The Shraga Segal Department of Microbiology and Immunology, Faculty of Health Sciences, Ben-Gurion University of the Negev, Beer Sheva, Israel.
Leuk Res. 2010 Jan;34(1):93-9. doi: 10.1016/j.leukres.2009.03.032. Epub 2009 Apr 29.
We demonstrate here that TPA activates HTLV-1 LTR expression in Jurkat and H9 T-cell lines, by strictly different mechanisms. In Jurkat cells this activation is exerted by a PKCalpha- and PKCvarepsilon-antagonized mechanism which operates through an Sp1 binding site residing within the Est responsive region 1 of the LTR. On the other hand, in H9 cells TPA activates the LTR by two consecutive mechanisms; the first depends on PKCeta activity and is exerted through the 21 bp repeats of the LTR, whereas the second is analogous to that observed in Jurkat cells, except that it is antagonized by PKCdelta.
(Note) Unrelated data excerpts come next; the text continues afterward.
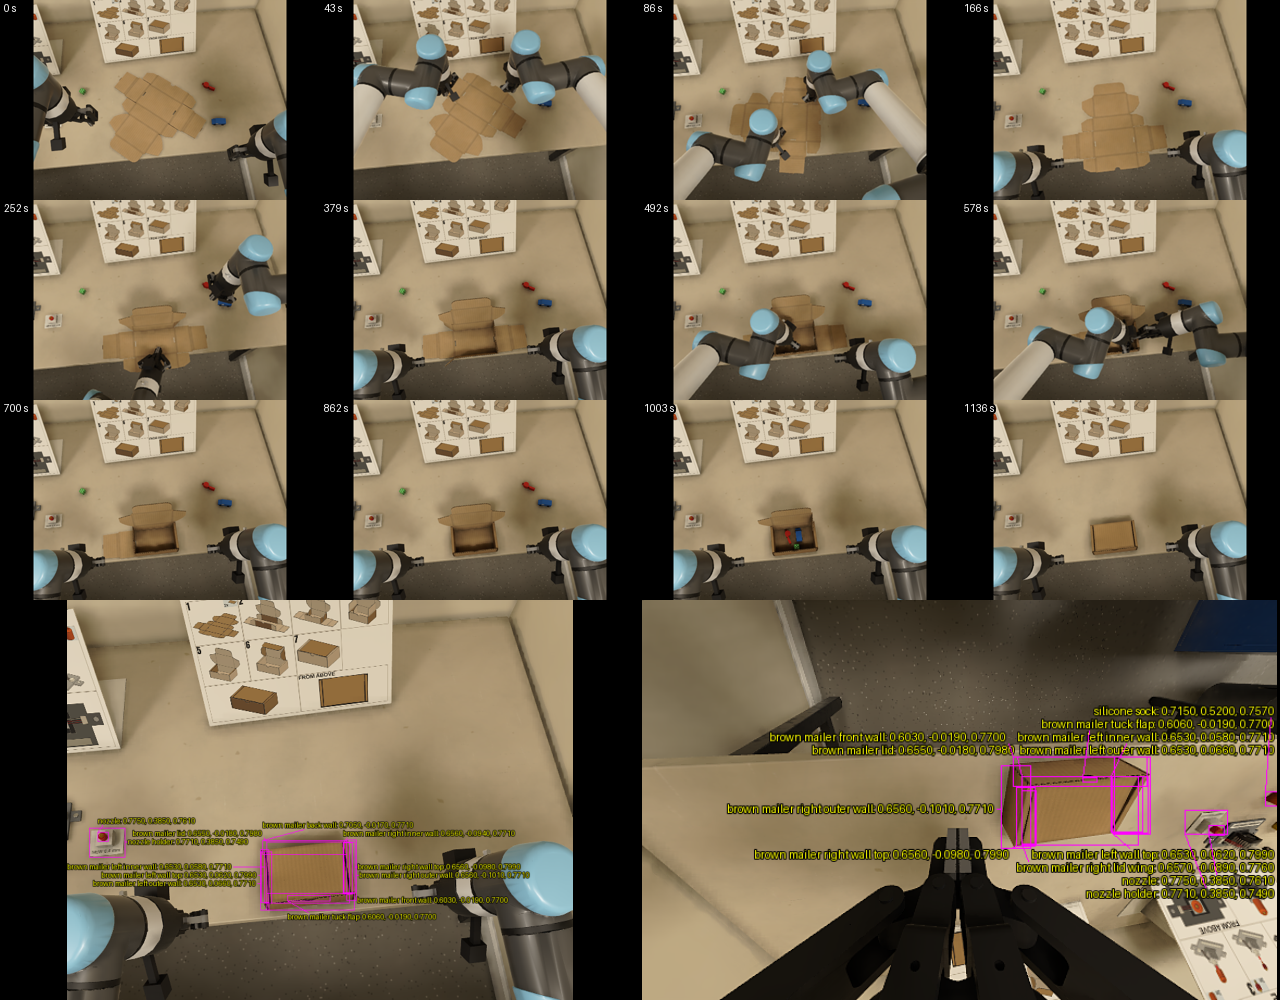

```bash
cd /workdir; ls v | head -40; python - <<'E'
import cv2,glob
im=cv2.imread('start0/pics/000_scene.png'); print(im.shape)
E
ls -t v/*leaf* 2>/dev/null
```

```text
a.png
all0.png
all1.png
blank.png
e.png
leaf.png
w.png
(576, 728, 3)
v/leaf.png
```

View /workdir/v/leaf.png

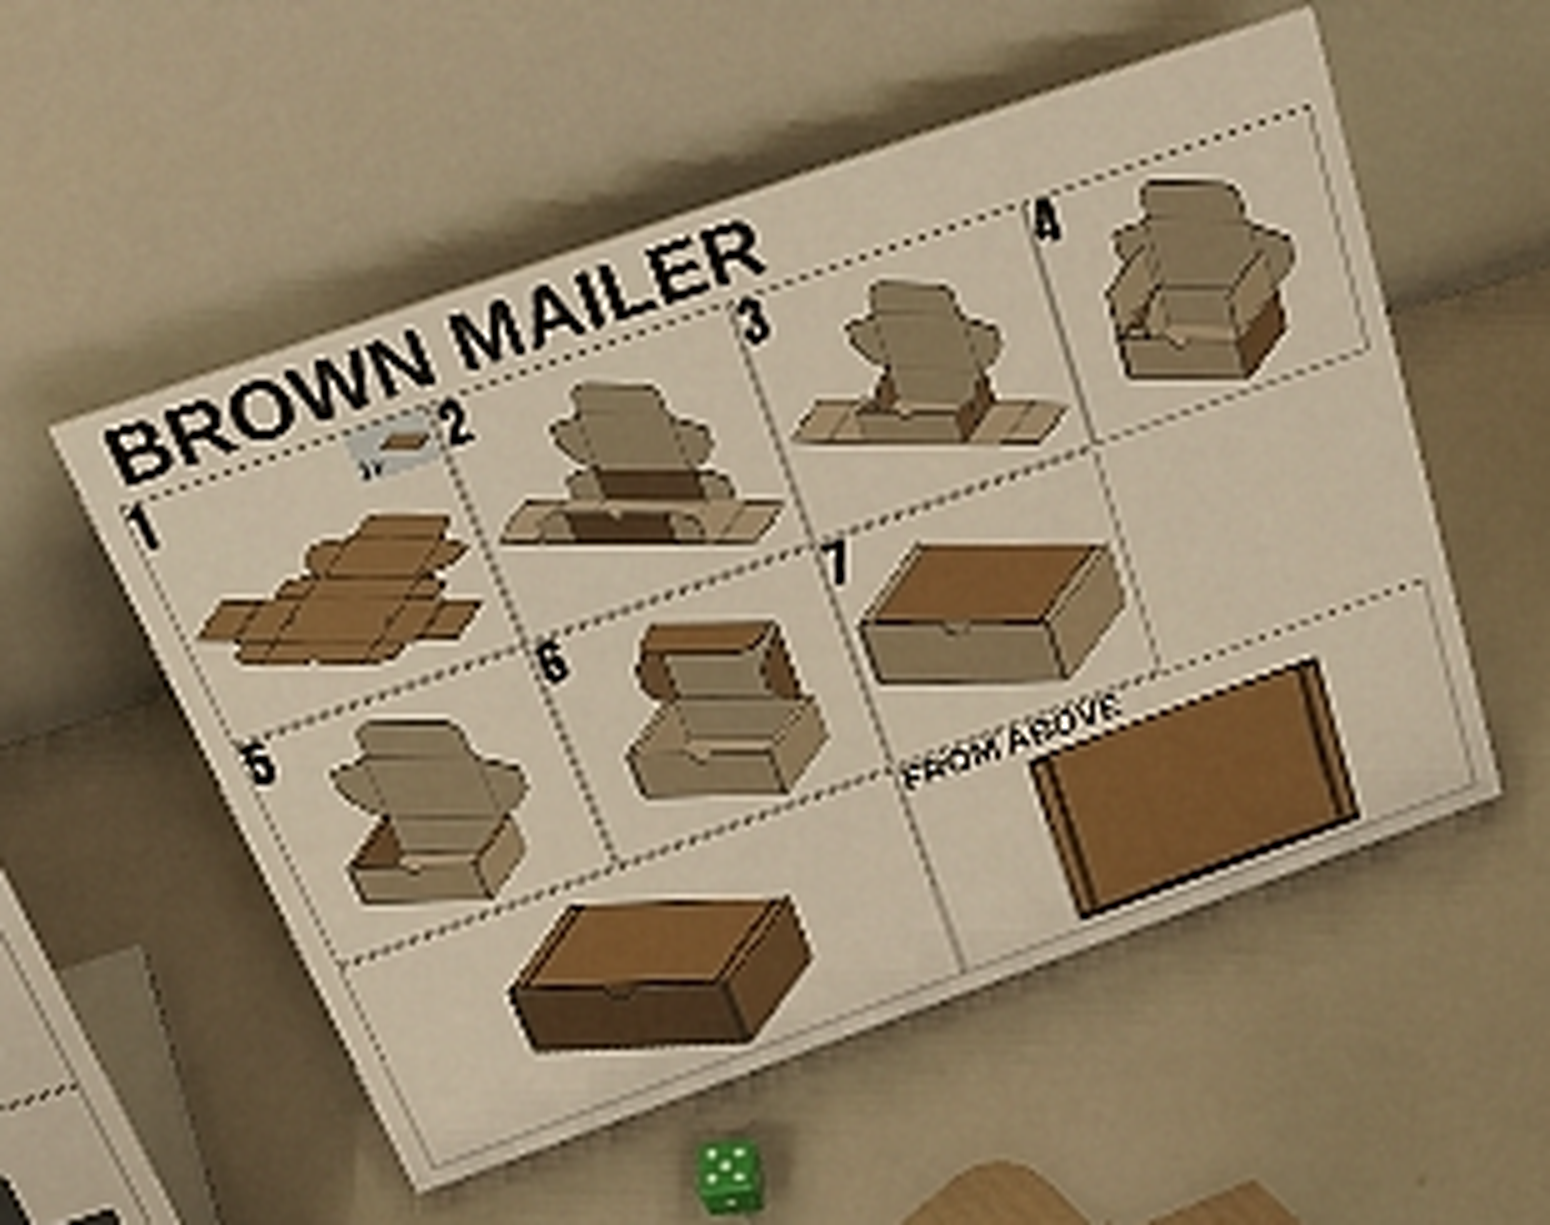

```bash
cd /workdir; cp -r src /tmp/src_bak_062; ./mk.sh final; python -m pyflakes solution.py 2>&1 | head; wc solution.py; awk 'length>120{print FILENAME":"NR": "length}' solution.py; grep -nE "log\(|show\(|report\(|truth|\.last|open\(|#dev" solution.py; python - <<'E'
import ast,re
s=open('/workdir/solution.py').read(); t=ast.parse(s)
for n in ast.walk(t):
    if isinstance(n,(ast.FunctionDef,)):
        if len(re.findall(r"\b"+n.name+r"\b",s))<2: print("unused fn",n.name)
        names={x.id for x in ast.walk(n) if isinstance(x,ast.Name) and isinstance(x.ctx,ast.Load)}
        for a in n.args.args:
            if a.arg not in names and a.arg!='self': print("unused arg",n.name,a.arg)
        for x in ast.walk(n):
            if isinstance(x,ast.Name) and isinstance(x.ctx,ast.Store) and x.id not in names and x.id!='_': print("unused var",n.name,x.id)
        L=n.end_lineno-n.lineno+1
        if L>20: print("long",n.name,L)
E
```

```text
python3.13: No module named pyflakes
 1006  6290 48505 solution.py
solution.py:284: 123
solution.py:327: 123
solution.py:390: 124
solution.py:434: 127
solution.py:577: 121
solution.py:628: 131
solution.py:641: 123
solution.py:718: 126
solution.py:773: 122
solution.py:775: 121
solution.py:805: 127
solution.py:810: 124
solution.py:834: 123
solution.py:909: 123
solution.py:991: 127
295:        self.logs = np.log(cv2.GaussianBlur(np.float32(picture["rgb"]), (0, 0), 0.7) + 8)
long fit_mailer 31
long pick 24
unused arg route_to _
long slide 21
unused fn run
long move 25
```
我们在这里证明,TPA 通过严格不同的机制激活 Jurkat 和 H9 T 细胞系中的 HTLV-1 LTR 表达。在 Jurkat 细胞中,这种激活是通过一种 PKCalpha 和 PKCvarepsilon 拮抗的机制发挥作用的,该机制通过 LTR 的 Est 反应区 1 内的 Sp1 结合位点发挥作用。另一方面,在 H9 细胞中,TPA 通过两种连续的机制激活 LTR;第一种依赖于 PKCeta 活性,并通过 LTR 的 21 个碱基重复发挥作用,而第二种类似于在 Jurkat 细胞中观察到的机制,只是它被 PKCdelta 拮抗。